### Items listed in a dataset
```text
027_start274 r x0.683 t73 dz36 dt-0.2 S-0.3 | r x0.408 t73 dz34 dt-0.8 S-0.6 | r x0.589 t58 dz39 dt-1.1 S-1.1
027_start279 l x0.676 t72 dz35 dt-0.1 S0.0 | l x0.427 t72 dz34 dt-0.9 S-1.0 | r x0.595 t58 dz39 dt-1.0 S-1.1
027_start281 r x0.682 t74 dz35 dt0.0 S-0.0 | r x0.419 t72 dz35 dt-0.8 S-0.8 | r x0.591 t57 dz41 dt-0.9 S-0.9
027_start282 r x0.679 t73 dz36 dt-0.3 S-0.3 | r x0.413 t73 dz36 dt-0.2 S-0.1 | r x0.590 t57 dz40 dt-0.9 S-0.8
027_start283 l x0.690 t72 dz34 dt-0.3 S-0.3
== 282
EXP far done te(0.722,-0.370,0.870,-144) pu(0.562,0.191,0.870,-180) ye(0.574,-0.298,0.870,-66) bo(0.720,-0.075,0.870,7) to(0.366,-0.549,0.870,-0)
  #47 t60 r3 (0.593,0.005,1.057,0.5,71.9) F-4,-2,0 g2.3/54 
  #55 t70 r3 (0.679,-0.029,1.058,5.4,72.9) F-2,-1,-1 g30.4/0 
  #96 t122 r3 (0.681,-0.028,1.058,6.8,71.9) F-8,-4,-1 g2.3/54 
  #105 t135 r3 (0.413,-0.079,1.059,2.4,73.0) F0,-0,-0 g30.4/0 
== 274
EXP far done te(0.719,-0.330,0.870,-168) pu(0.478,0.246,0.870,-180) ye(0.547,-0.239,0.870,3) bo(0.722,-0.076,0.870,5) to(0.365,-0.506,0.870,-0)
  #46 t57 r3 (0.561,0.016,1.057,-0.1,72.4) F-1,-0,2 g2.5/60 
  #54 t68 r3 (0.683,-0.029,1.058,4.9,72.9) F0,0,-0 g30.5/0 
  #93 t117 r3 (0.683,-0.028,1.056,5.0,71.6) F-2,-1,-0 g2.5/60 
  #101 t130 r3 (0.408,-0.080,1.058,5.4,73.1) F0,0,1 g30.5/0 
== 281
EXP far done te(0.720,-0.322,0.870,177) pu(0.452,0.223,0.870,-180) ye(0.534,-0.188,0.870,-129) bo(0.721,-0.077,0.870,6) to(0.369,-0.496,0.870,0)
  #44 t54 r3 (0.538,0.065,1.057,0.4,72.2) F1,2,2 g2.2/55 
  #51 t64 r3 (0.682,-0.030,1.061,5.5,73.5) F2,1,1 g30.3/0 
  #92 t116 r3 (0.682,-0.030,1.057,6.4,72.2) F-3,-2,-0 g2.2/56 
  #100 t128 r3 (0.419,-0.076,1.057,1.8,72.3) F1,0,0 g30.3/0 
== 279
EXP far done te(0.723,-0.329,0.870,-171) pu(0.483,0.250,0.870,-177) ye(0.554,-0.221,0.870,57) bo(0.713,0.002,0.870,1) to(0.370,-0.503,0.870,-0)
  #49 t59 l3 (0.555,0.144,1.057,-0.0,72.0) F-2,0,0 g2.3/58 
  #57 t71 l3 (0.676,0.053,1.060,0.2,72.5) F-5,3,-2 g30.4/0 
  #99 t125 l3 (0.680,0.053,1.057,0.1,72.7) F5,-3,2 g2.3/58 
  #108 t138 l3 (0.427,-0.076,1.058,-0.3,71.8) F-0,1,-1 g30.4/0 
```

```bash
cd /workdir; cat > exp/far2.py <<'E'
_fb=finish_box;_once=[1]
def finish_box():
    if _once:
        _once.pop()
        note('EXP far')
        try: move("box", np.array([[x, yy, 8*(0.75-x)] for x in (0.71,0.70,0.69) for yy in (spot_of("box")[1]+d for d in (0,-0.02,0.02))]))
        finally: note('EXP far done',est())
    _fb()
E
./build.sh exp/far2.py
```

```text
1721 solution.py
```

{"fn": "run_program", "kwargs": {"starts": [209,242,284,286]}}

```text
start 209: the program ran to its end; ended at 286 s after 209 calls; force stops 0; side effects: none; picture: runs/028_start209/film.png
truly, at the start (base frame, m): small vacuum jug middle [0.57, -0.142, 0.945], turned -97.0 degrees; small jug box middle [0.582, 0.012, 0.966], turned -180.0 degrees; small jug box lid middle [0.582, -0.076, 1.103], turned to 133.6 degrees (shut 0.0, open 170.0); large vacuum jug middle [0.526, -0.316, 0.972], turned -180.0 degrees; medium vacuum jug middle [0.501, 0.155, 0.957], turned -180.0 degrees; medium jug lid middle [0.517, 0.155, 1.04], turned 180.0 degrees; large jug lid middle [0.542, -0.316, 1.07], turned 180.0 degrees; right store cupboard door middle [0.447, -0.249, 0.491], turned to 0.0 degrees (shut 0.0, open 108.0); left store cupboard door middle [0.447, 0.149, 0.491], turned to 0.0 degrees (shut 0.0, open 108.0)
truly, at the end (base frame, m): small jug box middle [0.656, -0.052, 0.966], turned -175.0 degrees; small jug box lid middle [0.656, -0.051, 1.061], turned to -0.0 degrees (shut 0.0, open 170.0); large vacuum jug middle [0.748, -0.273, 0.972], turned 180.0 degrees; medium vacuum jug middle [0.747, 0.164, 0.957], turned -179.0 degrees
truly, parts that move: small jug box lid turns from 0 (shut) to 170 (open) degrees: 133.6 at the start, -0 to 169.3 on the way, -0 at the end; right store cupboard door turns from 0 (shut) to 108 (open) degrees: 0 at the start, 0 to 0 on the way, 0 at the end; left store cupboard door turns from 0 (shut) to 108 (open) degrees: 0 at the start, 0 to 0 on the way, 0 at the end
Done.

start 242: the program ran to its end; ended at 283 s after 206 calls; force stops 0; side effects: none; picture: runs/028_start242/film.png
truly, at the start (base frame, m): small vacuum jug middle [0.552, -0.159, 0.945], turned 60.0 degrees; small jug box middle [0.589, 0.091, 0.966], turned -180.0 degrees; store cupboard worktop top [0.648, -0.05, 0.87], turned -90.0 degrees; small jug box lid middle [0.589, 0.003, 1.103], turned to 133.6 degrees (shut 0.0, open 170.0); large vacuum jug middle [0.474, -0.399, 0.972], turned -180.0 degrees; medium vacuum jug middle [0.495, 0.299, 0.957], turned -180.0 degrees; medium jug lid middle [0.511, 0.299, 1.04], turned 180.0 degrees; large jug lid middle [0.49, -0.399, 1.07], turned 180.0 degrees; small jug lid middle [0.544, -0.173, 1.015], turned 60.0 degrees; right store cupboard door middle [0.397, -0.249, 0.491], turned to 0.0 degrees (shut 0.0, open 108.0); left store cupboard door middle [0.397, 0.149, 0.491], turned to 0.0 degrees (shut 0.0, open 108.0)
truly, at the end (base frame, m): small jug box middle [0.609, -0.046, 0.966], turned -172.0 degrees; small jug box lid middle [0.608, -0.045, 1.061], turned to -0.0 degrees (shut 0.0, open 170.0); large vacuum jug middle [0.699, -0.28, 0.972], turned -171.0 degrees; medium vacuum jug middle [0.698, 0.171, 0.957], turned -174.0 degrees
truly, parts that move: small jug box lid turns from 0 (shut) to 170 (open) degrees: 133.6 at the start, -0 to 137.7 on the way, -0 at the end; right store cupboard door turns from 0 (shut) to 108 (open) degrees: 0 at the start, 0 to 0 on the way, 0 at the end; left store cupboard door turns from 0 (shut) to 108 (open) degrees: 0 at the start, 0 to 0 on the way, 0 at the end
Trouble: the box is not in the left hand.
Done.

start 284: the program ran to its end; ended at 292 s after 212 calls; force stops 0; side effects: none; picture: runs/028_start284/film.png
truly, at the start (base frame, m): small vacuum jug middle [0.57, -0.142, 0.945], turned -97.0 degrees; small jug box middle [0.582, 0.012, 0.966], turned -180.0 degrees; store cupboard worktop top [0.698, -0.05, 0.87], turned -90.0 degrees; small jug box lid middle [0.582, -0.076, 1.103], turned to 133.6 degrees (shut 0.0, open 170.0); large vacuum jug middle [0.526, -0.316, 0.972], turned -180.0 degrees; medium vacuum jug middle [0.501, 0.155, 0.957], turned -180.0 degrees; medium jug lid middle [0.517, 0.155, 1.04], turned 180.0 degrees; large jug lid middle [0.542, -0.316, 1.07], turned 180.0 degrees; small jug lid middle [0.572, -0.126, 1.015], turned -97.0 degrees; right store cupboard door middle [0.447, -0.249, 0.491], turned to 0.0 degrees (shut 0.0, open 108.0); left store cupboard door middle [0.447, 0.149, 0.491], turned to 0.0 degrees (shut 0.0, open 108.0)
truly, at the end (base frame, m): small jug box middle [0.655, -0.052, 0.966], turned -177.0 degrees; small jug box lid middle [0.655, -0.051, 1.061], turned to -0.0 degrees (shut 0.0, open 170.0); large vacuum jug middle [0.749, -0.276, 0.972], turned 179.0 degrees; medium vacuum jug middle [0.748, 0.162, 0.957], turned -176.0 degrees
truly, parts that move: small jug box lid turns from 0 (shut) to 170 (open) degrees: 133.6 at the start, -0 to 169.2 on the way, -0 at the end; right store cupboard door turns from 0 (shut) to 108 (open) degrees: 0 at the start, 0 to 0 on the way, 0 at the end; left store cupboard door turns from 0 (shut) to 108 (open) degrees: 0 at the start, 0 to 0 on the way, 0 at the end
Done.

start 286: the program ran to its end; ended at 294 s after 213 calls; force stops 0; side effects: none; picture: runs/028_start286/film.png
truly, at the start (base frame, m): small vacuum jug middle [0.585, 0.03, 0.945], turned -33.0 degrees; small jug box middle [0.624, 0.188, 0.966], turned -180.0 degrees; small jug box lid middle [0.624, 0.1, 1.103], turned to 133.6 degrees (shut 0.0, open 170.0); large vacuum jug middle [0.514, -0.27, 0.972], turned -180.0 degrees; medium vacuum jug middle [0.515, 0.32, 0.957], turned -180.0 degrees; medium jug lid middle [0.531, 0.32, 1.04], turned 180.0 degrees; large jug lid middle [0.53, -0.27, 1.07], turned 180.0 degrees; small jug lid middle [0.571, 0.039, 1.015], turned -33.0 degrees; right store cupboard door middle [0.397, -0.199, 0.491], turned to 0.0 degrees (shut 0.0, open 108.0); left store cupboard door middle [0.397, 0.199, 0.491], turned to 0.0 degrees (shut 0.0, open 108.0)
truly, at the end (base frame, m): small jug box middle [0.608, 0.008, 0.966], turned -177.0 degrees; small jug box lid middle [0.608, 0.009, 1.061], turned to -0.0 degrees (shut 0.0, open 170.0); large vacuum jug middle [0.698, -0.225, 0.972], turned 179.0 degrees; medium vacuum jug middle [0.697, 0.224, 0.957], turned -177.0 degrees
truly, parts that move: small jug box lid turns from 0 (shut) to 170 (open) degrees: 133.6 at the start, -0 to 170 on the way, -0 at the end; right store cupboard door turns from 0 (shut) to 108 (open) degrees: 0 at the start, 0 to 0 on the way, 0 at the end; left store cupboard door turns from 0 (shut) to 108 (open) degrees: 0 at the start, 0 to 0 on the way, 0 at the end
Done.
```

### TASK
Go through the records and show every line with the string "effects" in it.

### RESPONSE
start 209: the program ran to its end; ended at 286 s after 209 calls; force stops 0; side effects: none; picture: runs/028_start209/film.png
start 242: the program ran to its end; ended at 283 s after 206 calls; force stops 0; side effects: none; picture: runs/028_start242/film.png
start 284: the program ran to its end; ended at 292 s after 212 calls; force stops 0; side effects: none; picture: runs/028_start284/film.png
start 286: the program ran to its end; ended at 294 s after 213 calls; force stops 0; side effects: none; picture: runs/028_start286/film.png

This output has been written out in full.